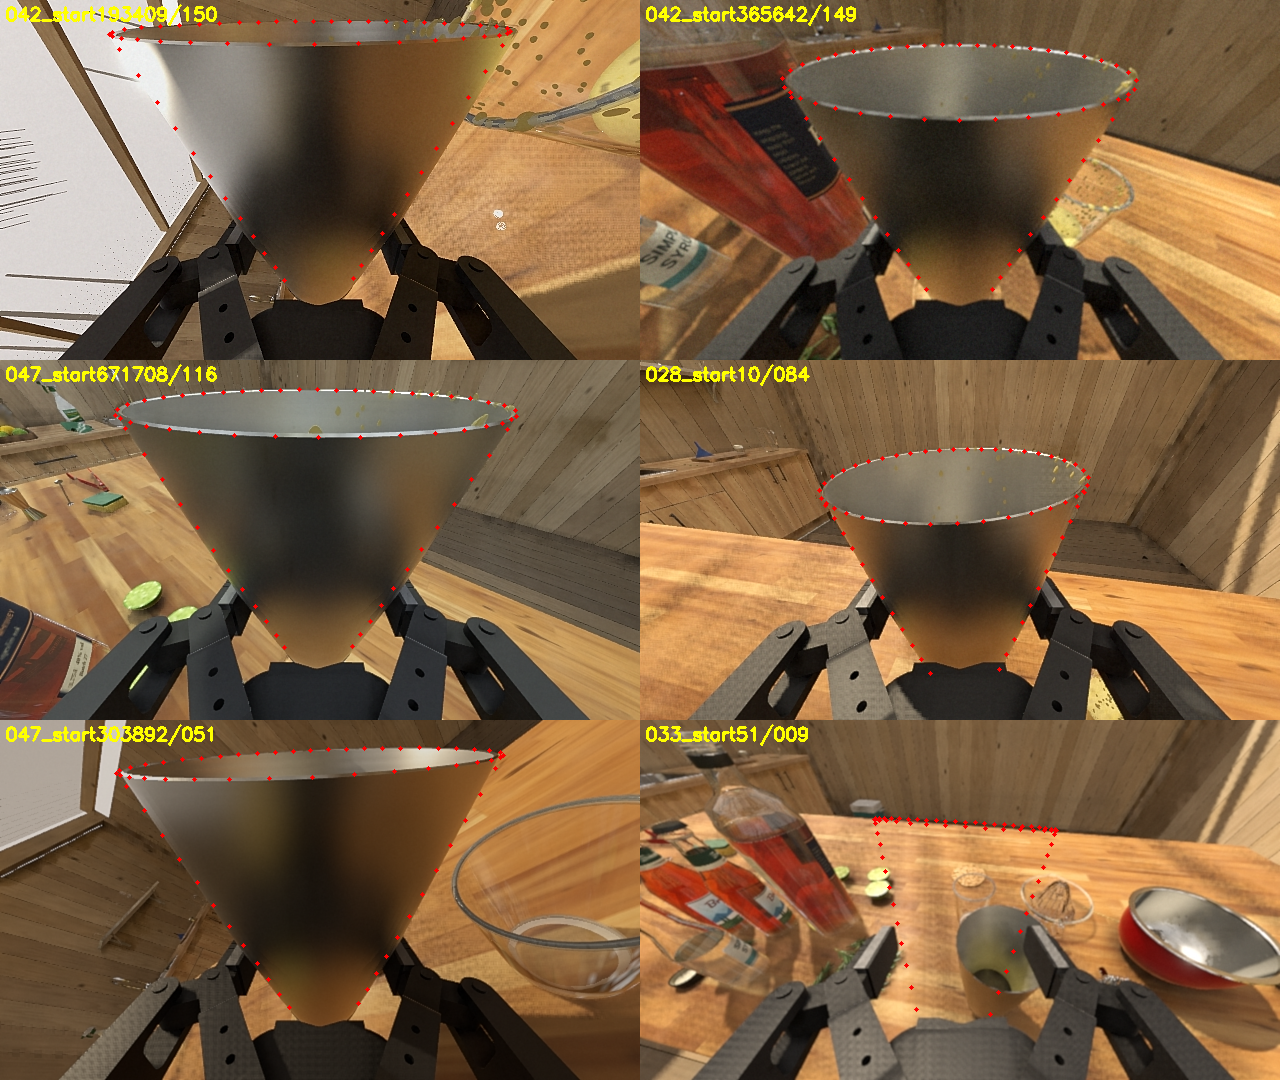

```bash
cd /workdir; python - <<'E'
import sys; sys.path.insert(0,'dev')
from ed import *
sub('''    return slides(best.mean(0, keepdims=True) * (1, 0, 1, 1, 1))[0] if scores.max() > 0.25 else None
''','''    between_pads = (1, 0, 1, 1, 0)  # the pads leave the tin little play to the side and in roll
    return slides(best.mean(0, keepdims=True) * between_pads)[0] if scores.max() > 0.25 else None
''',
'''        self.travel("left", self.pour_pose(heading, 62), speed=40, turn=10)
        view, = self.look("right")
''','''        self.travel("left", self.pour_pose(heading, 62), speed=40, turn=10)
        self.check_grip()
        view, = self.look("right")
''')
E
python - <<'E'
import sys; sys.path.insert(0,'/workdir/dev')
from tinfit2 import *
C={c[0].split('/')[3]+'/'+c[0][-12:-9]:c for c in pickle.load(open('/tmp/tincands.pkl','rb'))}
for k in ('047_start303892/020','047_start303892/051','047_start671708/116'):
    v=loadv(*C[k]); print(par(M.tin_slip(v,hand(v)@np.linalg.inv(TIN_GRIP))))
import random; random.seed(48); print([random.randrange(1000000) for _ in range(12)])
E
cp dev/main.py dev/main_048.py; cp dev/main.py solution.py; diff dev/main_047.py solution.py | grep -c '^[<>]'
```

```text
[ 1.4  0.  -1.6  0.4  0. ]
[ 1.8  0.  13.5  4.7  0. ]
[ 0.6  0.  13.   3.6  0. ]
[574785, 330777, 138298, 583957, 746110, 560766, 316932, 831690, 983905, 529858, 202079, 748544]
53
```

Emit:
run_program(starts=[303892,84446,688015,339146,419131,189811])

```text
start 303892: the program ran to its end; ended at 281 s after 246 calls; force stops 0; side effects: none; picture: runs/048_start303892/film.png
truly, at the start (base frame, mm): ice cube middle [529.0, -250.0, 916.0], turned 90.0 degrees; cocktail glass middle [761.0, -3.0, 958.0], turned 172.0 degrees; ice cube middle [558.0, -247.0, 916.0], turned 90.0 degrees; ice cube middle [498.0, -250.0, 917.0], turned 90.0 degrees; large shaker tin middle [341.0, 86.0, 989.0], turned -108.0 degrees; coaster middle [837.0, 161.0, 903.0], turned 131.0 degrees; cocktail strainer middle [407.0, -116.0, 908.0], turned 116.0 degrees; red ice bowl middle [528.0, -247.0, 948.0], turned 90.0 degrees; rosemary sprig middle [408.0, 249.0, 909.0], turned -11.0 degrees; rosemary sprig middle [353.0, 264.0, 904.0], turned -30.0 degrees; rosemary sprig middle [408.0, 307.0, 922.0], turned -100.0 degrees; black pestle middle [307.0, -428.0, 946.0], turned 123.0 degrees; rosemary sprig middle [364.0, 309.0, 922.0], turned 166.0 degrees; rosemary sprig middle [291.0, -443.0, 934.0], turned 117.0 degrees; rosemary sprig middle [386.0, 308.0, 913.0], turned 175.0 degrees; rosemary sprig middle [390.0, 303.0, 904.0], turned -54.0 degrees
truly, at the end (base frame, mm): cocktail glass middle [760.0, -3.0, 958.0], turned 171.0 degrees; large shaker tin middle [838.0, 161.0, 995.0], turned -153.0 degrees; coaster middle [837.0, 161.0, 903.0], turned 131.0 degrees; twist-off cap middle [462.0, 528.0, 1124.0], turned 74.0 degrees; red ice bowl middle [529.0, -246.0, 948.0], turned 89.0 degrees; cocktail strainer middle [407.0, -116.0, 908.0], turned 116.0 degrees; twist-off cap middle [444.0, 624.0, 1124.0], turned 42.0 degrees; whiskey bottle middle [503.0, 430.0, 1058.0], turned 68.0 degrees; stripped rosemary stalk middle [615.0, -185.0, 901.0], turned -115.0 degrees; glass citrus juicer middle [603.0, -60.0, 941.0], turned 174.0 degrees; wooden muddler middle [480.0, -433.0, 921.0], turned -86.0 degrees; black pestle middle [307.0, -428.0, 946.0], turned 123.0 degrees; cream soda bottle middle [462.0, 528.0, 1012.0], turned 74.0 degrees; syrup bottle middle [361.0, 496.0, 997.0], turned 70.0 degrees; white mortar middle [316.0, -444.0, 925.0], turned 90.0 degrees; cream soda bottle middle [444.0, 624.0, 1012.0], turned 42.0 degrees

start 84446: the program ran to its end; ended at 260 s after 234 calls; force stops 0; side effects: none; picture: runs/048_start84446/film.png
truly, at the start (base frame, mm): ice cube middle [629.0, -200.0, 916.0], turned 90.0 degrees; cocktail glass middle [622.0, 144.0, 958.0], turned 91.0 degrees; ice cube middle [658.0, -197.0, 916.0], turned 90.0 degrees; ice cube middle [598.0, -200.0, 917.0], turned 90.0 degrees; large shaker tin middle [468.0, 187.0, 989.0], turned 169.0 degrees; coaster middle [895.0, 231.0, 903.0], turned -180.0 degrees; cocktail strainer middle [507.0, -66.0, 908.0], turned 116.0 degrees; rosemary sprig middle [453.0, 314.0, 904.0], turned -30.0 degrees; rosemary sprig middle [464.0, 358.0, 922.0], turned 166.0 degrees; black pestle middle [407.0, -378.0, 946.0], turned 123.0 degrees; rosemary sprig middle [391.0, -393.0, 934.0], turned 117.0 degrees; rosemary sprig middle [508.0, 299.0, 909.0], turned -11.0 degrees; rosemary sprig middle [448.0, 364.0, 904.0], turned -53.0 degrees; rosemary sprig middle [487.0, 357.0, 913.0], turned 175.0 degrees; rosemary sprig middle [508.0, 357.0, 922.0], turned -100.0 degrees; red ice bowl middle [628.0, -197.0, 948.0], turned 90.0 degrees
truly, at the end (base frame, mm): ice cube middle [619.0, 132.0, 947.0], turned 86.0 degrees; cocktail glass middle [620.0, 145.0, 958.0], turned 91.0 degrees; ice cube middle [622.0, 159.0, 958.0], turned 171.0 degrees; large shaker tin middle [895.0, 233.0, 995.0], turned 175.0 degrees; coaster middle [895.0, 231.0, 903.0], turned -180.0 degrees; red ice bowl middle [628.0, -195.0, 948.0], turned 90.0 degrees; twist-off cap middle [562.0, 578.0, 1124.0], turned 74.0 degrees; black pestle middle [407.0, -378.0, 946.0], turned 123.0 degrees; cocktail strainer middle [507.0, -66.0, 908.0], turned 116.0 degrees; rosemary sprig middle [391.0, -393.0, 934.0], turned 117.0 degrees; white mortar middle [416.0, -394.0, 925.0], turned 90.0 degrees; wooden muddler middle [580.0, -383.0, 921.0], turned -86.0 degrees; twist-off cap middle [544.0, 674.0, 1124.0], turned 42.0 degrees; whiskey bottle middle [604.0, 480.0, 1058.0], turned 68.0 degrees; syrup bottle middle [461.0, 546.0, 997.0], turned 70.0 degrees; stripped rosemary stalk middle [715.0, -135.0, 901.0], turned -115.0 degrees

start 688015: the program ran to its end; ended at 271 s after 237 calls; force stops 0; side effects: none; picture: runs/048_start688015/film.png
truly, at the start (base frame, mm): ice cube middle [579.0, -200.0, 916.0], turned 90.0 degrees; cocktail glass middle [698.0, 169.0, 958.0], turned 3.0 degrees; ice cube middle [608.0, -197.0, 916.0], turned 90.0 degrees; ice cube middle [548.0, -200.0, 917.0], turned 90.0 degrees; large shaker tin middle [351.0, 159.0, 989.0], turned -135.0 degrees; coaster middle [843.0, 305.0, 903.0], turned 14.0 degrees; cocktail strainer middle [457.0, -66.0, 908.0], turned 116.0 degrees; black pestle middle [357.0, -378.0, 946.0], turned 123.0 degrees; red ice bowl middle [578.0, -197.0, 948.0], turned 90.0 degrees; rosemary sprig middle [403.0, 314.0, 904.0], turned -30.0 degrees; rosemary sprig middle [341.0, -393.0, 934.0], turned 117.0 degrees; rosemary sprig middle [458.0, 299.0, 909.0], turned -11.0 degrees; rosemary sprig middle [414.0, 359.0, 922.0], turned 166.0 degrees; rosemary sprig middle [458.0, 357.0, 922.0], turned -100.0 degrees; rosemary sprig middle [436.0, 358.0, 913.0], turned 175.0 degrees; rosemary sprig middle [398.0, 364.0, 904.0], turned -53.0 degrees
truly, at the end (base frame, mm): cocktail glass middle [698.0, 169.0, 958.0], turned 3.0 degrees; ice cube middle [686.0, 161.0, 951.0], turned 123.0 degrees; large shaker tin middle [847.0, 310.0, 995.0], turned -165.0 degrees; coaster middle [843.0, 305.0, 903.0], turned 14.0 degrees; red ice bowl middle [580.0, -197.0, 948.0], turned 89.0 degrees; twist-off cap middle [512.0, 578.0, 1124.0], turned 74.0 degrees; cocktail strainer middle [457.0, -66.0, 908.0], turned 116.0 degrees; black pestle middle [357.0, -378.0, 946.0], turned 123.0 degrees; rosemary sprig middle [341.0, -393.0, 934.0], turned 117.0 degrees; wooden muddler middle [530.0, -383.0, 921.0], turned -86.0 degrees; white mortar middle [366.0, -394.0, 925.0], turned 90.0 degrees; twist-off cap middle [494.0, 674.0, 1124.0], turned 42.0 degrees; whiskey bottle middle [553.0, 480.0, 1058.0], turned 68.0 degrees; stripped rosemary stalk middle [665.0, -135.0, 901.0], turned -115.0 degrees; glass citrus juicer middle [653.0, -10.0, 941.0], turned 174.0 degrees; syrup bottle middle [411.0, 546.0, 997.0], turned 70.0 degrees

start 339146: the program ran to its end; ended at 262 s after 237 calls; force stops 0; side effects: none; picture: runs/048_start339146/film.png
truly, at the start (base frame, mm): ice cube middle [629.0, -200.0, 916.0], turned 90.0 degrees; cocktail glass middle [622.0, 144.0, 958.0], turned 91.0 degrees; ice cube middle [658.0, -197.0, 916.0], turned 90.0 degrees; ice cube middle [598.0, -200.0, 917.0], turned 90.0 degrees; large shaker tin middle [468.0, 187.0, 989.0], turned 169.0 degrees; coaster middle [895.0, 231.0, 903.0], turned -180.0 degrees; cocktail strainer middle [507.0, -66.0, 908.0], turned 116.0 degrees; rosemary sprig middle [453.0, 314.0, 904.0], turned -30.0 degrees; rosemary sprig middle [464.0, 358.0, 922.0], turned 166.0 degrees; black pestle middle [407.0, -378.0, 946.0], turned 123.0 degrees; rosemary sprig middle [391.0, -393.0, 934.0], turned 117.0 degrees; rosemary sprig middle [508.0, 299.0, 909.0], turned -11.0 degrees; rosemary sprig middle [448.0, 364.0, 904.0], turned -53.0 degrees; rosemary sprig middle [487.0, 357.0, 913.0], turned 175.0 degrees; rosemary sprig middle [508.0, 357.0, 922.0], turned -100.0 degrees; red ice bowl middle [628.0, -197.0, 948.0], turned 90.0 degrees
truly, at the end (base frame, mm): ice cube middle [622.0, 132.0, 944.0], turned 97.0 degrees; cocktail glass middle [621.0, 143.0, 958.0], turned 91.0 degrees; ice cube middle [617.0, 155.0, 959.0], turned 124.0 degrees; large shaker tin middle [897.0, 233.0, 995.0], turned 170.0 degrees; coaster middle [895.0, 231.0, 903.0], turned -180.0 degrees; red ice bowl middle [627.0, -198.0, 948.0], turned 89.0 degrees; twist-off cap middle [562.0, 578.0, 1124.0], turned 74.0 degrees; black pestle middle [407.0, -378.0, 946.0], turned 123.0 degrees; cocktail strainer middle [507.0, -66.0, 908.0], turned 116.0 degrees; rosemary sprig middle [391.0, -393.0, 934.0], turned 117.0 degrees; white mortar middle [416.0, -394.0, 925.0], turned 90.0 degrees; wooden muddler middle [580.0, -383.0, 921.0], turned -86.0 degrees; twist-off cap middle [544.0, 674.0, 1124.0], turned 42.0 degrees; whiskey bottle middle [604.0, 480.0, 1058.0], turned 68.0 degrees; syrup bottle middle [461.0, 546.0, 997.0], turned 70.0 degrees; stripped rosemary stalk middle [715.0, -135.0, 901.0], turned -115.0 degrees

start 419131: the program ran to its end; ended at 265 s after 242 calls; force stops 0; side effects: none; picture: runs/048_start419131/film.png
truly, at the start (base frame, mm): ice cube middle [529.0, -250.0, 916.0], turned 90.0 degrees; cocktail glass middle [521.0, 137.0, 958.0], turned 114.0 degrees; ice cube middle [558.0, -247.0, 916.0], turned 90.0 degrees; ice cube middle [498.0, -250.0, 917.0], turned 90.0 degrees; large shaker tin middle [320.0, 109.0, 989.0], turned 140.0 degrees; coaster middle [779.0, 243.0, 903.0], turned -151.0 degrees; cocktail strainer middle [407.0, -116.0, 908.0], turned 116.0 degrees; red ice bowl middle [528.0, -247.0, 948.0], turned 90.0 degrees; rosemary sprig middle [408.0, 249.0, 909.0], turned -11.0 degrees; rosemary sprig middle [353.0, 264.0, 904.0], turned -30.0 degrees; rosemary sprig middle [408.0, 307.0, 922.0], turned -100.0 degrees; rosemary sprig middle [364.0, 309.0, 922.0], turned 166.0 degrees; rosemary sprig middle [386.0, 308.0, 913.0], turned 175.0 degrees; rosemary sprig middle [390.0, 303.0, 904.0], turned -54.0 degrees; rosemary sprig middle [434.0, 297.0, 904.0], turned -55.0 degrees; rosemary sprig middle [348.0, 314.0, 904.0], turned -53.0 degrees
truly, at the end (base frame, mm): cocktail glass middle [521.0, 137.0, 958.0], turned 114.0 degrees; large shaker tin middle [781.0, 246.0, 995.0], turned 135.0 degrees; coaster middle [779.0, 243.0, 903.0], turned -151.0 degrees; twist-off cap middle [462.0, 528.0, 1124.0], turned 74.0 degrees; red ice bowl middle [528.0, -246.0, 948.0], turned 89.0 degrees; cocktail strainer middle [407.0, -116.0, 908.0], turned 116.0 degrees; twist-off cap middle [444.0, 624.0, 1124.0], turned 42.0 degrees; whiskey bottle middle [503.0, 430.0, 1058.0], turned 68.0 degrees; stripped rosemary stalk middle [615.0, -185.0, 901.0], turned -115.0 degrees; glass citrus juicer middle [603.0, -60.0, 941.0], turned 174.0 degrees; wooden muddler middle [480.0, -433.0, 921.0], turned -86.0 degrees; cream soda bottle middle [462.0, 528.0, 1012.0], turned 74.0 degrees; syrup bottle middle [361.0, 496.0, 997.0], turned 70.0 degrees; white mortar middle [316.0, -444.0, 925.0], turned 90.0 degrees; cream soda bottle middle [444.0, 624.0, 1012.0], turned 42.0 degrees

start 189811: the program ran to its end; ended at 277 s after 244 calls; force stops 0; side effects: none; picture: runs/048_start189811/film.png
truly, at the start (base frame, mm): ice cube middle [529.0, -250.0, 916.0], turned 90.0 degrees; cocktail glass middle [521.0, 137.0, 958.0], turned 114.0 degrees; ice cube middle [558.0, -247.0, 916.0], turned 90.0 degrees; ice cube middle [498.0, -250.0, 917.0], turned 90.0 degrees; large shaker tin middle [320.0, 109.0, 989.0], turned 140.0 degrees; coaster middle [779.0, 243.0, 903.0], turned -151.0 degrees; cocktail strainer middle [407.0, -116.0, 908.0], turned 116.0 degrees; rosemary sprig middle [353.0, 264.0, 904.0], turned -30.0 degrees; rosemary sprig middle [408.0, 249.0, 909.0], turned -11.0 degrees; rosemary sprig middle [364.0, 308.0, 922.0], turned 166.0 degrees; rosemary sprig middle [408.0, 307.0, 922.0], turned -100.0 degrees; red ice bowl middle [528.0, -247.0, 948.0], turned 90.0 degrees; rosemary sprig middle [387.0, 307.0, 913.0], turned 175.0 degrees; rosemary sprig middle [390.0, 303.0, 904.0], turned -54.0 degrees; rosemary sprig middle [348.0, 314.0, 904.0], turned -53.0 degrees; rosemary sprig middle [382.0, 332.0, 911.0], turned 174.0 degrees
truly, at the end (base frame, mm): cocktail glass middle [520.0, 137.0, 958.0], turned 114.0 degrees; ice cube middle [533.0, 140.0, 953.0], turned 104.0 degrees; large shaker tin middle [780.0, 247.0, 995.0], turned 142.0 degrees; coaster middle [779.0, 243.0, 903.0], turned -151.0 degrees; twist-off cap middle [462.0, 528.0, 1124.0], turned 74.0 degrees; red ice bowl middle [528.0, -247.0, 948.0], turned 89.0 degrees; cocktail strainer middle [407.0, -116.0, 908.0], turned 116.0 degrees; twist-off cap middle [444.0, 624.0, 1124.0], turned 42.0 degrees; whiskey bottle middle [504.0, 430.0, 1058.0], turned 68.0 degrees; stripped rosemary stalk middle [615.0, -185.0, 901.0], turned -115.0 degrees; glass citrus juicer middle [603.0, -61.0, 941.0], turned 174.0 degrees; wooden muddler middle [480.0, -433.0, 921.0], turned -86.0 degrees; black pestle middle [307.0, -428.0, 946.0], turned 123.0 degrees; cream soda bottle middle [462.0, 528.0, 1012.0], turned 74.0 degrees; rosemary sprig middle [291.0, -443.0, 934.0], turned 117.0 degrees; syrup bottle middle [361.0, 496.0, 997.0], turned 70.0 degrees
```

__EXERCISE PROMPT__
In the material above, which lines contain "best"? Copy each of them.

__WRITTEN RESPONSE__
sub('''    return slides(best.mean(0, keepdims=True) * (1, 0, 1, 1, 1))[0] if scores.max() > 0.25 else None
    return slides(best.mean(0, keepdims=True) * between_pads)[0] if scores.max() > 0.25 else None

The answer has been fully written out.